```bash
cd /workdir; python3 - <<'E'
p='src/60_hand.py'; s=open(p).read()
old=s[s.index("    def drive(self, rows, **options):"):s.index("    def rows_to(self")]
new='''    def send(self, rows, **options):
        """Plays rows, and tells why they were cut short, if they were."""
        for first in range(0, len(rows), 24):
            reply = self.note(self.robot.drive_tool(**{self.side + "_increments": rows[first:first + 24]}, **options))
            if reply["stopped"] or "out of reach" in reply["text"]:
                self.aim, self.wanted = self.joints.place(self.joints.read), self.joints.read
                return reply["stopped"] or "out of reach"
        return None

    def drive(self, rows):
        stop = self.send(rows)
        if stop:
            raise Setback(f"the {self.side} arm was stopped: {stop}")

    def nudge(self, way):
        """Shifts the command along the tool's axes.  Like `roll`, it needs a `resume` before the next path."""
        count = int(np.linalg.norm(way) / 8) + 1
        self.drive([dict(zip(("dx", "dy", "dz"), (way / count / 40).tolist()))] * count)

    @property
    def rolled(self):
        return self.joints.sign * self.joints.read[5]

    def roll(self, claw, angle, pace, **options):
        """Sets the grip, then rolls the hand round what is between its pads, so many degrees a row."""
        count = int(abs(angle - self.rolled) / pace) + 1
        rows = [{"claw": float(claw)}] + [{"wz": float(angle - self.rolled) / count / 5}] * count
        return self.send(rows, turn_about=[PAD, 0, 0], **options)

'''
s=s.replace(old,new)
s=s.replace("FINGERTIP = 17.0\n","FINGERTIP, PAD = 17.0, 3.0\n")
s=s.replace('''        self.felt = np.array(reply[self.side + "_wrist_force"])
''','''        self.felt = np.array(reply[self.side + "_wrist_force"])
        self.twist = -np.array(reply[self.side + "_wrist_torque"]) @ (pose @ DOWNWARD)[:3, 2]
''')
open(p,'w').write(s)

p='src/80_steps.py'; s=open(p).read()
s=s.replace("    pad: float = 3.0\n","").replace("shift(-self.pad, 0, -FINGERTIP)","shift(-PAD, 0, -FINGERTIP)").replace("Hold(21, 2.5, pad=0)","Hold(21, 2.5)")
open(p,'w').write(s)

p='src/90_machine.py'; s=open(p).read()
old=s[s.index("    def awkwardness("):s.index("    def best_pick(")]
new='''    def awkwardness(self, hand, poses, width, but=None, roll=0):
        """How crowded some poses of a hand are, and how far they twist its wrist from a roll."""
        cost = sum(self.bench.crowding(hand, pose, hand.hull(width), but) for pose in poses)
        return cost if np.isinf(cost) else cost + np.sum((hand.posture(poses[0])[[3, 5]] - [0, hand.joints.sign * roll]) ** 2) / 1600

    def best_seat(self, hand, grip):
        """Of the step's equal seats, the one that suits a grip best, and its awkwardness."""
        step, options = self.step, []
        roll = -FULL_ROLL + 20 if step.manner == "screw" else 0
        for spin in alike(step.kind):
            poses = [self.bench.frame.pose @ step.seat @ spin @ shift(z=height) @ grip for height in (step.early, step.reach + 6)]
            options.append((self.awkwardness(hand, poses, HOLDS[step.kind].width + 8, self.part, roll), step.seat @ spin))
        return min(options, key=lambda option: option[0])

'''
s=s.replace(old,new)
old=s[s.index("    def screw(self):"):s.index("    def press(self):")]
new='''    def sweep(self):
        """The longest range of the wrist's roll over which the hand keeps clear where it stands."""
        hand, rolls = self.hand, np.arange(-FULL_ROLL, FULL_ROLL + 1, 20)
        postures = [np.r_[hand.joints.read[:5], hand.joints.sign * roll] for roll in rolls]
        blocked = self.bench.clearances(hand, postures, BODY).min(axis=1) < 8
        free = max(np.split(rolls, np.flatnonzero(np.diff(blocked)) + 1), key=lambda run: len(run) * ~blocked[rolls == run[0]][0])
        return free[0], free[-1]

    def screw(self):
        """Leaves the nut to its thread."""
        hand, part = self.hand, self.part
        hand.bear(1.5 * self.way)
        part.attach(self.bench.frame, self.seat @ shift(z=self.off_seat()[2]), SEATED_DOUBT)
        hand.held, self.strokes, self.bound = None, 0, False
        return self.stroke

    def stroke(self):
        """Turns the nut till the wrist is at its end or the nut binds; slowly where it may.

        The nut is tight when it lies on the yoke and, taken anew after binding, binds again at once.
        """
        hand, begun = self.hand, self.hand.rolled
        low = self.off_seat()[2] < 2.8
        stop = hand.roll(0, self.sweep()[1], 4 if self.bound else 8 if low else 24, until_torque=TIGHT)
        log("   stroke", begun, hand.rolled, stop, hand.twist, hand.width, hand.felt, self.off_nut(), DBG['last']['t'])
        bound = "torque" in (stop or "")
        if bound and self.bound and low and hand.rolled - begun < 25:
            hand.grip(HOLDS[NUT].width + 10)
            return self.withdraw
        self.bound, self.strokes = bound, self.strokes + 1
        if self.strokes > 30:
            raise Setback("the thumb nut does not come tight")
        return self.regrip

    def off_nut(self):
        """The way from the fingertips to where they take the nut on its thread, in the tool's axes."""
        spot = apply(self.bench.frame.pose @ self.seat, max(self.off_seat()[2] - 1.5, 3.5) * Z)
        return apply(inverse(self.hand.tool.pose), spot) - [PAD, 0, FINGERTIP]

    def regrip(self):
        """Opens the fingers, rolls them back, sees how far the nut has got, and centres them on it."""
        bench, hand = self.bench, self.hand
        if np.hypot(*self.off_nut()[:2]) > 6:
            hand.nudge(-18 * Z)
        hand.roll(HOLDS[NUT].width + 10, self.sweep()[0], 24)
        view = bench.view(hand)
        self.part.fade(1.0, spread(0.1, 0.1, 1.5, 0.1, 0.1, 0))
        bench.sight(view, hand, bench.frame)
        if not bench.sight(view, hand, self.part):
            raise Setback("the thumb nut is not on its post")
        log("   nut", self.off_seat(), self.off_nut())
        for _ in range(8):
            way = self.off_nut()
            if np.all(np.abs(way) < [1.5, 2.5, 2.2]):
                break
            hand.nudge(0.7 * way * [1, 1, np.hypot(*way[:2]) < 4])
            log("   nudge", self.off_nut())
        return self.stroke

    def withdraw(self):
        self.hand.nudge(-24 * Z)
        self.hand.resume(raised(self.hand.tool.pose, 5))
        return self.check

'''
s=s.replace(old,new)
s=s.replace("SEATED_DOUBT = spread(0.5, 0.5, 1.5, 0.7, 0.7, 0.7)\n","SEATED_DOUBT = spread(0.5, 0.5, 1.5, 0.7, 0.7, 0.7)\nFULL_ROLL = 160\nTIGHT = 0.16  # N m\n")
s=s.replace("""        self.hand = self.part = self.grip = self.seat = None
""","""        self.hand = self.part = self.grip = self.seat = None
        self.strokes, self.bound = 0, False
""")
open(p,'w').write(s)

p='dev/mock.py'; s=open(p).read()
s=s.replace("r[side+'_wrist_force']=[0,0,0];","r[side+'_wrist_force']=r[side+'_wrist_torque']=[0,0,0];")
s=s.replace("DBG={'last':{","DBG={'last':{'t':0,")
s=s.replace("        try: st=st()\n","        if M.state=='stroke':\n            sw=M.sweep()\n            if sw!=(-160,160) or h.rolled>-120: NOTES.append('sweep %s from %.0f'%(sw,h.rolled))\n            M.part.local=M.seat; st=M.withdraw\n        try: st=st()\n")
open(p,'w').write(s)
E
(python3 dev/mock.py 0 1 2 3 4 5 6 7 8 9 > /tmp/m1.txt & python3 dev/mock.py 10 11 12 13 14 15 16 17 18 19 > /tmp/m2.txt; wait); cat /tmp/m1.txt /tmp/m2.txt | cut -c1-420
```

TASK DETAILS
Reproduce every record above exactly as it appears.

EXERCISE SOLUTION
```bash
cd /workdir; python3 - <<'E'
p='src/60_hand.py'; s=open(p).read()
old=s[s.index("    def drive(self, rows, **options):"):s.index("    def rows_to(self")]
new='''    def send(self, rows, **options):
        """Plays rows, and tells why they were cut short, if they were."""
        for first in range(0, len(rows), 24):
            reply = self.note(self.robot.drive_tool(**{self.side + "_increments": rows[first:first + 24]}, **options))
            if reply["stopped"] or "out of reach" in reply["text"]:
                self.aim, self.wanted = self.joints.place(self.joints.read), self.joints.read
                return reply["stopped"] or "out of reach"
        return None

    def drive(self, rows):
        stop = self.send(rows)
        if stop:
            raise Setback(f"the {self.side} arm was stopped: {stop}")

    def nudge(self, way):
        """Shifts the command along the tool's axes.  Like `roll`, it needs a `resume` before the next path."""
        count = int(np.linalg.norm(way) / 8) + 1
        self.drive([dict(zip(("dx", "dy", "dz"), (way / count / 40).tolist()))] * count)

    @property
    def rolled(self):
        return self.joints.sign * self.joints.read[5]

    def roll(self, claw, angle, pace, **options):
        """Sets the grip, then rolls the hand round what is between its pads, so many degrees a row."""
        count = int(abs(angle - self.rolled) / pace) + 1
        rows = [{"claw": float(claw)}] + [{"wz": float(angle - self.rolled) / count / 5}] * count
        return self.send(rows, turn_about=[PAD, 0, 0], **options)

'''
s=s.replace(old,new)
s=s.replace("FINGERTIP = 17.0\n","FINGERTIP, PAD = 17.0, 3.0\n")
s=s.replace('''        self.felt = np.array(reply[self.side + "_wrist_force"])
''','''        self.felt = np.array(reply[self.side + "_wrist_force"])
        self.twist = -np.array(reply[self.side + "_wrist_torque"]) @ (pose @ DOWNWARD)[:3, 2]
''')
open(p,'w').write(s)

p='src/80_steps.py'; s=open(p).read()
s=s.replace("    pad: float = 3.0\n","").replace("shift(-self.pad, 0, -FINGERTIP)","shift(-PAD, 0, -FINGERTIP)").replace("Hold(21, 2.5, pad=0)","Hold(21, 2.5)")
open(p,'w').write(s)

p='src/90_machine.py'; s=open(p).read()
old=s[s.index("    def awkwardness("):s.index("    def best_pick(")]
new='''    def awkwardness(self, hand, poses, width, but=None, roll=0):
        """How crowded some poses of a hand are, and how far they twist its wrist from a roll."""
        cost = sum(self.bench.crowding(hand, pose, hand.hull(width), but) for pose in poses)
        return cost if np.isinf(cost) else cost + np.sum((hand.posture(poses[0])[[3, 5]] - [0, hand.joints.sign * roll]) ** 2) / 1600

    def best_seat(self, hand, grip):
        """Of the step's equal seats, the one that suits a grip best, and its awkwardness."""
        step, options = self.step, []
        roll = -FULL_ROLL + 20 if step.manner == "screw" else 0
        for spin in alike(step.kind):
            poses = [self.bench.frame.pose @ step.seat @ spin @ shift(z=height) @ grip for height in (step.early, step.reach + 6)]
            options.append((self.awkwardness(hand, poses, HOLDS[step.kind].width + 8, self.part, roll), step.seat @ spin))
        return min(options, key=lambda option: option[0])

'''
s=s.replace(old,new)
old=s[s.index("    def screw(self):"):s.index("    def press(self):")]
new='''    def sweep(self):
        """The longest range of the wrist's roll over which the hand keeps clear where it stands."""
        hand, rolls = self.hand, np.arange(-FULL_ROLL, FULL_ROLL + 1, 20)
        postures = [np.r_[hand.joints.read[:5], hand.joints.sign * roll] for roll in rolls]
        blocked = self.bench.clearances(hand, postures, BODY).min(axis=1) < 8
        free = max(np.split(rolls, np.flatnonzero(np.diff(blocked)) + 1), key=lambda run: len(run) * ~blocked[rolls == run[0]][0])
        return free[0], free[-1]

    def screw(self):
        """Leaves the nut to its thread."""
        hand, part = self.hand, self.part
        hand.bear(1.5 * self.way)
        part.attach(self.bench.frame, self.seat @ shift(z=self.off_seat()[2]), SEATED_DOUBT)
        hand.held, self.strokes, self.bound = None, 0, False
        return self.stroke

    def stroke(self):
        """Turns the nut till the wrist is at its end or the nut binds; slowly where it may.

        The nut is tight when it lies on the yoke and, taken anew after binding, binds again at once.
        """
        hand, begun = self.hand, self.hand.rolled
        low = self.off_seat()[2] < 2.8
        stop = hand.roll(0, self.sweep()[1], 4 if self.bound else 8 if low else 24, until_torque=TIGHT)
        log("   stroke", begun, hand.rolled, stop, hand.twist, hand.width, hand.felt, self.off_nut(), DBG['last']['t'])
        bound = "torque" in (stop or "")
        if bound and self.bound and low and hand.rolled - begun < 25:
            hand.grip(HOLDS[NUT].width + 10)
            return self.withdraw
        self.bound, self.strokes = bound, self.strokes + 1
        if self.strokes > 30:
            raise Setback("the thumb nut does not come tight")
        return self.regrip

    def off_nut(self):
        """The way from the fingertips to where they take the nut on its thread, in the tool's axes."""
        spot = apply(self.bench.frame.pose @ self.seat, max(self.off_seat()[2] - 1.5, 3.5) * Z)
        return apply(inverse(self.hand.tool.pose), spot) - [PAD, 0, FINGERTIP]

    def regrip(self):
        """Opens the fingers, rolls them back, sees how far the nut has got, and centres them on it."""
        bench, hand = self.bench, self.hand
        if np.hypot(*self.off_nut()[:2]) > 6:
            hand.nudge(-18 * Z)
        hand.roll(HOLDS[NUT].width + 10, self.sweep()[0], 24)
        view = bench.view(hand)
        self.part.fade(1.0, spread(0.1, 0.1, 1.5, 0.1, 0.1, 0))
        bench.sight(view, hand, bench.frame)
        if not bench.sight(view, hand, self.part):
            raise Setback("the thumb nut is not on its post")
        log("   nut", self.off_seat(), self.off_nut())
        for _ in range(8):
            way = self.off_nut()
            if np.all(np.abs(way) < [1.5, 2.5, 2.2]):
                break
            hand.nudge(0.7 * way * [1, 1, np.hypot(*way[:2]) < 4])
            log("   nudge", self.off_nut())
        return self.stroke

    def withdraw(self):
        self.hand.nudge(-24 * Z)
        self.hand.resume(raised(self.hand.tool.pose, 5))
        return self.check

'''
s=s.replace(old,new)
s=s.replace("SEATED_DOUBT = spread(0.5, 0.5, 1.5, 0.7, 0.7, 0.7)\n","SEATED_DOUBT = spread(0.5, 0.5, 1.5, 0.7, 0.7, 0.7)\nFULL_ROLL = 160\nTIGHT = 0.16  # N m\n")
s=s.replace("""        self.hand = self.part = self.grip = self.seat = None
""","""        self.hand = self.part = self.grip = self.seat = None
        self.strokes, self.bound = 0, False
""")
open(p,'w').write(s)

p='dev/mock.py'; s=open(p).read()
s=s.replace("r[side+'_wrist_force']=[0,0,0];","r[side+'_wrist_force']=r[side+'_wrist_torque']=[0,0,0];")
s=s.replace("DBG={'last':{","DBG={'last':{'t':0,")
s=s.replace("        try: st=st()\n","        if M.state=='stroke':\n            sw=M.sweep()\n            if sw!=(-160,160) or h.rolled>-120: NOTES.append('sweep %s from %.0f'%(sw,h.rolled))\n            M.part.local=M.seat; st=M.withdraw\n        try: st=st()\n")
open(p,'w').write(s)
E
(python3 dev/mock.py 0 1 2 3 4 5 6 7 8 9 > /tmp/m1.txt & python3 dev/mock.py 10 11 12 13 14 15 16 17 18 19 > /tmp/m2.txt; wait); cat /tmp/m1.txt /tmp/m2.txt | cut -c1-420
```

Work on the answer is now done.